On Friday, Garfield County commissioners forwarded a formal request to Gov. Jared Polis and the Colorado Department of Public Health and Environment seeking a variance from the state health orders.

It asks that restaurants, fitness facilities/gyms and churches be allowed to reopen at 50% capacity ahead of May 27 when the governor’s executive order is set to expire. Larger tourist businesses would be limited to 30% capacity under the county’s early opening request. A decision by the state is not expected for five to eight days.

One other Rifle restaurant operator, Rasa Higens, who owns Brickhouse Pizza on Third Street a few doors down from Shooters, said she worries that Boebert’s “martyrdom” could negatively impact the county’s efforts.

In a letter to the editor sent to the Post Independent, Higens said, “Waiting patiently to open is our part in fighting covid 19. It is our way and sacrifice in this action that we show our support for all the medical community has done, for which we are grateful.

“We want to open, however we do not feel the need to fight local government,” her letter reads in part, continuing, “we are actively planning to open after the health department gives us the go and we are using our time to brainstorm a healthy way to do so.”

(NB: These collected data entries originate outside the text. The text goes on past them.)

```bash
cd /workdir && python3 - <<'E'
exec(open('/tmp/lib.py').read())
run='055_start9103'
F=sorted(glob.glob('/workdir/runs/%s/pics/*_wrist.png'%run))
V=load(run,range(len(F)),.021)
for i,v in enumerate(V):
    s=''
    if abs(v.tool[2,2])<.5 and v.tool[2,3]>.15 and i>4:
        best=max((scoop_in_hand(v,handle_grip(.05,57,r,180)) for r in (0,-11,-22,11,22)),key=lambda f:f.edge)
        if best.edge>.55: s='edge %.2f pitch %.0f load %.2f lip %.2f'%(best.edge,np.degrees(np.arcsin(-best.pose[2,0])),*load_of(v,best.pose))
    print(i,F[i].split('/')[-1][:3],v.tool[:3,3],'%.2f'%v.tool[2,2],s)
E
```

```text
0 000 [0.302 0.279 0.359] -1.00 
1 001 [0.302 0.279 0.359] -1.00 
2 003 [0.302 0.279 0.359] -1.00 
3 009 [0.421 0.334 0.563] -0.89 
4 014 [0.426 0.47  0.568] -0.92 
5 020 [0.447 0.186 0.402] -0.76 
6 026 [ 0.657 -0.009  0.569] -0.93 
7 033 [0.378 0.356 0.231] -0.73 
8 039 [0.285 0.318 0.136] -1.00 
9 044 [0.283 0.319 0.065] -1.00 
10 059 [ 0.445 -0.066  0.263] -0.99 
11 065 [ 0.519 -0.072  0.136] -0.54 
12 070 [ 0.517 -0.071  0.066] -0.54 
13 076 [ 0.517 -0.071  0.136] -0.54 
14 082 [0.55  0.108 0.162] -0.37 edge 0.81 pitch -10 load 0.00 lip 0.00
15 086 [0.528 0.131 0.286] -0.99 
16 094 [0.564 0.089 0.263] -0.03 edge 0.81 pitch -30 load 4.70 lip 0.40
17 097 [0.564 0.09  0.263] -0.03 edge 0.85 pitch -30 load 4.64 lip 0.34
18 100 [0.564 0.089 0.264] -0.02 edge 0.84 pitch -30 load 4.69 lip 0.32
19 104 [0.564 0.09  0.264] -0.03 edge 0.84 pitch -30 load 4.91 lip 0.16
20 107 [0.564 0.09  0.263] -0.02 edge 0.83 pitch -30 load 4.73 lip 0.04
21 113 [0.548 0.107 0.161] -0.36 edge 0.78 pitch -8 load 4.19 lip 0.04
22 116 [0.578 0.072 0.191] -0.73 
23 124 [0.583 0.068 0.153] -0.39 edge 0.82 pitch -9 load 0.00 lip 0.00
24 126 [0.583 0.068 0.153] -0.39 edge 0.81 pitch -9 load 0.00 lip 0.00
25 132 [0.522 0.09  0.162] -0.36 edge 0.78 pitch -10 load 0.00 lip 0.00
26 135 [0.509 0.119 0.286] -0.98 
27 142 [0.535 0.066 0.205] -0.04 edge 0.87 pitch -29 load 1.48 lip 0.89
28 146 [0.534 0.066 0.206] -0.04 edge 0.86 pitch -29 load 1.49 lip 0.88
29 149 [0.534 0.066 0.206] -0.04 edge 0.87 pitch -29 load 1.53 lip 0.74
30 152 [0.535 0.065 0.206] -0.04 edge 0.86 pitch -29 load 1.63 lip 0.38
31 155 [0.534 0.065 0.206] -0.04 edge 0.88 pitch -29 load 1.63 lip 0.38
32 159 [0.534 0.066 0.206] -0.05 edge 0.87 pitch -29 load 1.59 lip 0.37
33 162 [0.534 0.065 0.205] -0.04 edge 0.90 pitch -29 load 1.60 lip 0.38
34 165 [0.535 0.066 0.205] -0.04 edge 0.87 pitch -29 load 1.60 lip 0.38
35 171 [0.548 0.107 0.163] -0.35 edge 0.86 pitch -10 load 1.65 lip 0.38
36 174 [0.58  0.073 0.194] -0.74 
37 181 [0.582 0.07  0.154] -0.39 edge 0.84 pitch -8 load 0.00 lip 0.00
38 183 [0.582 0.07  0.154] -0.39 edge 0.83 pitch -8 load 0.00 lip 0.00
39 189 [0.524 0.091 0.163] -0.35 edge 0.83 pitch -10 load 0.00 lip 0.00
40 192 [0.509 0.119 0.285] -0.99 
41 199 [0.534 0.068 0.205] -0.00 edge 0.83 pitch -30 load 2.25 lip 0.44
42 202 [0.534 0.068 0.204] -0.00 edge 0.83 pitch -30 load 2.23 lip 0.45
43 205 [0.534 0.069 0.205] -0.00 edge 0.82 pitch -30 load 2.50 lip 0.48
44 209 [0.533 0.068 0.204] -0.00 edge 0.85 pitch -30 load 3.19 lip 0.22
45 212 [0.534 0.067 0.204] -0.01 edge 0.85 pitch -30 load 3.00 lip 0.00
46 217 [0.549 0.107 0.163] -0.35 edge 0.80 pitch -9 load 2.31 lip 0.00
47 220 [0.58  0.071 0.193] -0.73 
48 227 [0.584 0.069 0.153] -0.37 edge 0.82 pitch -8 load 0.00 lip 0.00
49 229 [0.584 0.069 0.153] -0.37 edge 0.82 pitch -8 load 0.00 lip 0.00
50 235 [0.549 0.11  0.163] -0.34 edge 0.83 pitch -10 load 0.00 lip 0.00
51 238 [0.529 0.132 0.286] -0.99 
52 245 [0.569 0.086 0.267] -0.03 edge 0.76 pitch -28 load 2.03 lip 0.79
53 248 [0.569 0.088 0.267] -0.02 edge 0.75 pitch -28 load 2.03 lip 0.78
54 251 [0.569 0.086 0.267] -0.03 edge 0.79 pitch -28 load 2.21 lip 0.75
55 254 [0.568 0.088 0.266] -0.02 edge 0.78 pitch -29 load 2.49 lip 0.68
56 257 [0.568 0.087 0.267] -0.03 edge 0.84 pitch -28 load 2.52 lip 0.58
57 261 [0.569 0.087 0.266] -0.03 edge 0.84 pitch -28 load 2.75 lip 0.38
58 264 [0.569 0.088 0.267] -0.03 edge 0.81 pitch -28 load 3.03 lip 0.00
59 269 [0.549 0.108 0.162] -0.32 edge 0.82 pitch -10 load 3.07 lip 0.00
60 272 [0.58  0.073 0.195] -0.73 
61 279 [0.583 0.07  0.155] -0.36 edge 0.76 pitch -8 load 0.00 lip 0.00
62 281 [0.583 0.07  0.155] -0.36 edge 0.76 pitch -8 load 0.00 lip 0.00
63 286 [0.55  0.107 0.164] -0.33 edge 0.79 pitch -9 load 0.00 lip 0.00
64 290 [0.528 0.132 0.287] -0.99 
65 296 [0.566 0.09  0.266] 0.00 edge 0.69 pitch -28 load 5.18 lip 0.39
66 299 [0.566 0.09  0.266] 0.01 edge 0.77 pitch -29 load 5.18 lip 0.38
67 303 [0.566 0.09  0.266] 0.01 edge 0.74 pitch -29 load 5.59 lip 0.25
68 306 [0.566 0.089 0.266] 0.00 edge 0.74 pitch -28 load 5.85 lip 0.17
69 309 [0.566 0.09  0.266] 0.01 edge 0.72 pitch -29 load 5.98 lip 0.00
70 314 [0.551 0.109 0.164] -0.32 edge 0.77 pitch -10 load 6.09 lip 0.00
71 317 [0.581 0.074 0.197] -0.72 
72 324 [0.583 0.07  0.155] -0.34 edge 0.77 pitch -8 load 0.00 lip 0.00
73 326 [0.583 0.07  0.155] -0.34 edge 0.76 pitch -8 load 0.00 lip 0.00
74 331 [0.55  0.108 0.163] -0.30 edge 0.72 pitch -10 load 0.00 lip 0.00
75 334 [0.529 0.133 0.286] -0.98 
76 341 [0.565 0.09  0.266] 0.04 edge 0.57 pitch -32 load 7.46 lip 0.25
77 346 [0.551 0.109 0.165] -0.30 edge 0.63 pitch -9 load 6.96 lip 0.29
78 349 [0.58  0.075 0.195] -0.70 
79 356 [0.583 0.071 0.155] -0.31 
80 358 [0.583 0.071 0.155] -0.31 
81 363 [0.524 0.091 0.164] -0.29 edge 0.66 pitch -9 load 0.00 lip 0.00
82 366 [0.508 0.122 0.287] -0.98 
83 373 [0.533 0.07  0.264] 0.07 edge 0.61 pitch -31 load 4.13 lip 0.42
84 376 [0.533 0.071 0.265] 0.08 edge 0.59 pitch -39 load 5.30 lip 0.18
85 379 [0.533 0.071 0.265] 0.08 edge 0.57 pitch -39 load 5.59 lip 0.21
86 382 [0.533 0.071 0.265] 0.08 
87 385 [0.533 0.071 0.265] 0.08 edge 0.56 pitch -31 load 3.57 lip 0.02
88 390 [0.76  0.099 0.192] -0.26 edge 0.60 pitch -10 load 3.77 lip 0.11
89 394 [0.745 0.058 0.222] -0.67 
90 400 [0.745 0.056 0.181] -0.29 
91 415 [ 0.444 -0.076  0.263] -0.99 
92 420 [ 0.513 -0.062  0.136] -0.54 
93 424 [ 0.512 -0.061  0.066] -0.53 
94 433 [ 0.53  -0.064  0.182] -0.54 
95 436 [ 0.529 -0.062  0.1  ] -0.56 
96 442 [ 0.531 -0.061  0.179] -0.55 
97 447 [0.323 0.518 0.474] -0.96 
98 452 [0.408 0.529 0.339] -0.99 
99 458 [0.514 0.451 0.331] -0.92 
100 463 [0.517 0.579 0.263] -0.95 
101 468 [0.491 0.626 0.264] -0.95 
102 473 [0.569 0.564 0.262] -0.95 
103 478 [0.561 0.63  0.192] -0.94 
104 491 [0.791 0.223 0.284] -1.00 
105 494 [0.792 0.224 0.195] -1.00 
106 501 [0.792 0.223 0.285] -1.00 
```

Higens added in a followup interview that she’s “a lot like” Boebert in her beliefs, but she chooses to take a different tact in the current situation.

“I’m a Christian, I’m a Trump supporter, I believe in open carry,” she said. “But we don’t want to go about this in a way that’s going to take us longer to open.”

Boebert is a Republican candidate for Congress in Colorado’s 3rd District running against incumbent Rep. Scott Tipton (R-Colo.) in next month’s primary.